Мне снова стало плохо. Время разорвалось на клочья, на осколки, и я не представлял, сколько его прошло — минуты, часы.
Хирургов приехало трое.
Кузаев разозлился, что у санчасти все еще толпятся люди. Приказал всем заняться своими делами. Но печей не топить, погреба, сараи не открывать до появления минеров. Приказ не касался нас с Колбенко. Не выполнила его и Женя Игнатьева, осталась с нами на крыльце зеленого дома. Сам, наверное, не лучший с виду, я, однако, обратил внимание, какая Женя бледная: лицо ее, и так все еще обескровленное от дистрофии, тогда было словно осыпано мелом. Девушка, прислонившись к косяку, держалась за живот: она видела Лиду на руках Колбенко, и в ее животе, на боли в котором она часто жаловалась, начались страшные спазмы.
— Тебе плохо, дитя? — спросил Колбенко. Женя только болезненно пошевелила губами. Константин Афанасьевич повторял:
— Я найду тебя, Пшеничка. Я найду тебя, бисов сын.

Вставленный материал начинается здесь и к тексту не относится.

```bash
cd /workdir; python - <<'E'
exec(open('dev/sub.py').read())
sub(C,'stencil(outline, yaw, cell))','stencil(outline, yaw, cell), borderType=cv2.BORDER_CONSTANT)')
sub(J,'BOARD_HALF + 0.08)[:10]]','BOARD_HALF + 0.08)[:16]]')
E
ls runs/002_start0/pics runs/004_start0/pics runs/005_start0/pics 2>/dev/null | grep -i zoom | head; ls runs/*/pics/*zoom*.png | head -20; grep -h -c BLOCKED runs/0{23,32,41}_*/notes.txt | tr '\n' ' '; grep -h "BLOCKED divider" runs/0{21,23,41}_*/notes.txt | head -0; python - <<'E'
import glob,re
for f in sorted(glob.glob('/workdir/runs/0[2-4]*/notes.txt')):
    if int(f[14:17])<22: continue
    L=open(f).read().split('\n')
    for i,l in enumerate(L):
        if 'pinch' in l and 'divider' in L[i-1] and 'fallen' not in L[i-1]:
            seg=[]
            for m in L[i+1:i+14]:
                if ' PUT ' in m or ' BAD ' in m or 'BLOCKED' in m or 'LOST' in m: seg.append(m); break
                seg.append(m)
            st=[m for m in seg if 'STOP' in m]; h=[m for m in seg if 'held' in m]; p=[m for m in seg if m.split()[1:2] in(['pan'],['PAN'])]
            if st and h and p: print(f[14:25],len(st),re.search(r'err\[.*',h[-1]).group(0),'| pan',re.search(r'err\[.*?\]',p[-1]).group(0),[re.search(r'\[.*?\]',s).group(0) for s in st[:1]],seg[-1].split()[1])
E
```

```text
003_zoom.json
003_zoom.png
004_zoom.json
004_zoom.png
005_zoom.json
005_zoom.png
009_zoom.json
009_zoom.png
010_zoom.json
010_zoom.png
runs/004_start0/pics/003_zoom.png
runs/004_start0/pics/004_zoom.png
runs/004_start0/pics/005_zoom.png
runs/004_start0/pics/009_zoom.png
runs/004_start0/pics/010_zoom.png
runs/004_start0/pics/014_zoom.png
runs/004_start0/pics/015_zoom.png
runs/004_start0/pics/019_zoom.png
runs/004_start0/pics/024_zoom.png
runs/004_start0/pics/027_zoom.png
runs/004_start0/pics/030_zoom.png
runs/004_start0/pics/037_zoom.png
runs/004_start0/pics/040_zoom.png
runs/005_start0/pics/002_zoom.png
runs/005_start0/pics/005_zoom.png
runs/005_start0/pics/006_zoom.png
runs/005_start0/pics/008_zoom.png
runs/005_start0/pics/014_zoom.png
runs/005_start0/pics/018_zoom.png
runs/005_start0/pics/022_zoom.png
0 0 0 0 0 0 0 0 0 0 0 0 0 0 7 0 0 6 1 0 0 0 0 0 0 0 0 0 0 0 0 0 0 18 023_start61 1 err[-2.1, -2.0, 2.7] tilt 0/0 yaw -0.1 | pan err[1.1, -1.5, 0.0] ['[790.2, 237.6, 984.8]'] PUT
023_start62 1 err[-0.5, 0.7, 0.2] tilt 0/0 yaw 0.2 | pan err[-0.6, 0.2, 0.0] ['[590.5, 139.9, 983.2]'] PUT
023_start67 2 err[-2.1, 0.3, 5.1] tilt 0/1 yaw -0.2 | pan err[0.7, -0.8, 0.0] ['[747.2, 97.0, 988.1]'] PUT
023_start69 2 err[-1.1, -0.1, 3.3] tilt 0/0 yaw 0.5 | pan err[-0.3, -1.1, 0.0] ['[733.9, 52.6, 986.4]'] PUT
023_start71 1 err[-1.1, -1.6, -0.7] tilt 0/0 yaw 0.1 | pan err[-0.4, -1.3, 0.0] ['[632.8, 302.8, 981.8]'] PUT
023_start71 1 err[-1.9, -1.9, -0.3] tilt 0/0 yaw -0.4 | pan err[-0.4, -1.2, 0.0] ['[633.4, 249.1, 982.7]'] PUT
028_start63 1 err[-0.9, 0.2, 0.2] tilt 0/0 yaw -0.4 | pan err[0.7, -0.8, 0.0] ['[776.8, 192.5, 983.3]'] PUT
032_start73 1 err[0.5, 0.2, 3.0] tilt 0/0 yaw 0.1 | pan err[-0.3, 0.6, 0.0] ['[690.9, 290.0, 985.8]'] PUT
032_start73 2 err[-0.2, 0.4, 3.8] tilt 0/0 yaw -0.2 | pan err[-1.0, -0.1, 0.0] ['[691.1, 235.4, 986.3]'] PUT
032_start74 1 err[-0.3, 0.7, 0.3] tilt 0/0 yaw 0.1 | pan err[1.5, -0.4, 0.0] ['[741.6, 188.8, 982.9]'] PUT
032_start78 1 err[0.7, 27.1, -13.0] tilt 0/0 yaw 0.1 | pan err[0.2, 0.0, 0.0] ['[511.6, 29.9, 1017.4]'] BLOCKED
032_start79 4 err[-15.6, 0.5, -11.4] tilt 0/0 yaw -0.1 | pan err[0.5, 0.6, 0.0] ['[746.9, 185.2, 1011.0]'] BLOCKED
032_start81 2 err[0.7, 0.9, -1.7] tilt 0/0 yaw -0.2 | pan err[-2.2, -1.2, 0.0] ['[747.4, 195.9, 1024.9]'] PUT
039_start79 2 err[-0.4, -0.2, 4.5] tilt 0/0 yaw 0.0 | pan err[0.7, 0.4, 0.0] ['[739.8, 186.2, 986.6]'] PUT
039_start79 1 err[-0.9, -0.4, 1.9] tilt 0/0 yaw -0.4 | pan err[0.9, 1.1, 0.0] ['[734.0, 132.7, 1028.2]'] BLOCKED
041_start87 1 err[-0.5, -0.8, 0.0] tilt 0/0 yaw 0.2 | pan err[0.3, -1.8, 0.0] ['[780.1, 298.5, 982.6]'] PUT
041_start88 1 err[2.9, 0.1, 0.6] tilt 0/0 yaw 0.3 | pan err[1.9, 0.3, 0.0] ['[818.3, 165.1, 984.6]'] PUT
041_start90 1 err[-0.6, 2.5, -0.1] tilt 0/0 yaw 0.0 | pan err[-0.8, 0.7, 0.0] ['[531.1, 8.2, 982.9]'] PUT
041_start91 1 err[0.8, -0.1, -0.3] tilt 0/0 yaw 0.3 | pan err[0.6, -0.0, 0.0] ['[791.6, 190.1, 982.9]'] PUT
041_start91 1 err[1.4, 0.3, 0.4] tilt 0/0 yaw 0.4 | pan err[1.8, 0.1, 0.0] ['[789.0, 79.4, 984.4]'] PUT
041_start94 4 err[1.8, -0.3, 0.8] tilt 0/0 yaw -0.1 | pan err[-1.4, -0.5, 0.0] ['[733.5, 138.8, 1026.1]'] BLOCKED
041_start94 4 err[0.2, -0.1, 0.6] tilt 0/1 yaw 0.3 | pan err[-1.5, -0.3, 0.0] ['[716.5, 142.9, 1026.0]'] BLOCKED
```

Не сразу до меня дошло, о ком он. В какой-то момент просветления или, может, затемнения, когда мозг то озарялся светом июльского дня с самыми неожиданными отблесками воспоминаний, то погружался в темноту подземелья, вдруг, как на киноэкране, всплыло: «Разминировано. Сержант Пшеничка».
Я почти испугался, что у меня нет колбенковской злости на незнакомого сержанта и совсем не хочется искать его. А потом появился Данилов, запыхавшийся, потный. Появление командира батареи глубоко растрогало, я был благодарен другу за его волнение.
Данилов расспрашивал, как все произошло. Колбенко шепотом… все мы переговаривались шепотом… рассказывал. Женя еще больше побледнела. Данилов молча курил.